The main point is that this work tries to loosen the single-expert imitation bottleneck in end-to-end driving by letting a diffusion model produce several reference trajectories from one ground-truth path, then using reinforcement learning rewards to push for both safety and diversity. The conditioning on maps and agents is straightforward, and the new diversity metric is a reasonable attempt to move past L2 open-loop scores that ignore mode coverage. Experiments on NAVSIM, Bench2Drive, and nuScenes give a broad test bed that mixes closed- and open-loop settings, which is better than many driving papers that stick to one regime. That combination is the clearest incremental step here. The paper does a fair job laying out why pure imitation often collapses to conservative behavior and why adding controlled diversity could help generalization in cluttered scenes. The reward-based supervision idea is presented cleanly enough that a reader can see the intended direction. The soft spot is the precise way the RL signal is folded into the diffusion reverse process. The abstract and available description stay high-level on the reward formulation, weighting, and any auxiliary losses or guidance tricks. Without those details it is hard to judge whether the method sidesteps the usual problems of reward hacking, unstable training, or trajectories that satisfy the proxy rewards yet violate vehicle kinematics. If the full manuscript contains clear equations, ablations on reward components, and closed-loop failure cases, that would tighten the claim; right now the integration looks like the part that still needs the most checking. This paper is mainly for people already working on imitation-learning limits in autonomous driving or on diffusion models for planning. A reader who wants to see how RL and generative models can be combined for multi-modal outputs will get something concrete to build on. It is worth sending to peer review because the problem is real, the benchmarks are appropriate, and the core mechanism is a legitimate extension even if the reward integration needs more evidence and scrutiny.

Referee Report

2 major / 3 minor

Summary. The paper proposes DIVER, an end-to-end autonomous driving framework that integrates reinforcement learning with diffusion-based generation to produce diverse and feasible trajectories from single expert demonstrations. It conditions on map elements and surrounding agents to generate multiple reference trajectories, employs RL to enforce safety and diversity constraints during the diffusion process, introduces a novel Diversity metric to better evaluate multi-mode predictions beyond L2 open-loop metrics, and reports improvements on closed-loop NAVSIM and Bench2Drive benchmarks plus open-loop nuScenes.

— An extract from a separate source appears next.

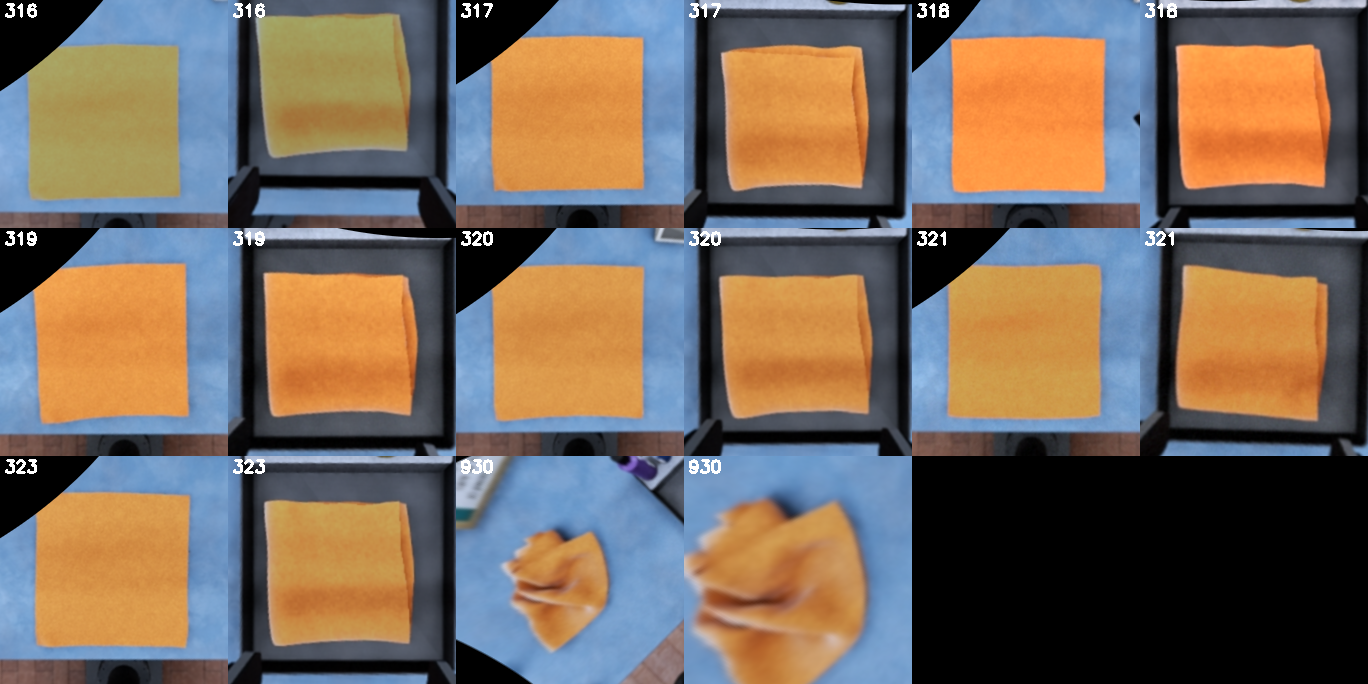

Significance. If the central claims hold, the work offers a concrete mechanism for alleviating mode collapse and conservatism in imitation-learned driving policies, with potential for improved generalization in complex scenarios. The combination of conditioning on map/agent data with reward-guided diffusion and the proposed diversity metric directly targets evaluation gaps in multi-modal trajectory prediction.

major comments (2)

[Method section on reinforced diffusion] The core integration of RL into the diffusion reverse process (described in the reinforced diffusion-based generation mechanism) is load-bearing for the claim of reliable safety and diversity enforcement. The manuscript must provide the precise equations or algorithm (e.g., reward-weighted sampling, classifier guidance, or auxiliary loss) showing how rewards are injected without introducing instability, reward hacking, or trajectories that violate vehicle dynamics.
[Experiments] Experiments on NAVSIM and Bench2Drive report significant improvements in trajectory diversity and closed-loop performance, but the manuscript should include ablation results isolating the contribution of the RL component versus the diffusion conditioning alone, with quantitative metrics on safety violations and infeasible trajectory rates.

minor comments (3)

[Diversity metric definition] The novel Diversity metric is introduced to address limitations of L2-based open-loop metrics; include its explicit mathematical definition and comparison to existing multi-modal metrics such as minADE or entropy-based measures.
[Model architecture] Clarify the exact conditioning inputs (map elements, surrounding agents) and how they are encoded in the diffusion model architecture.
[Reward formulation] The abstract states that RL enforces both safety and diversity; ensure the reward formulation is detailed enough to allow reproduction, including any weighting between safety and diversity terms.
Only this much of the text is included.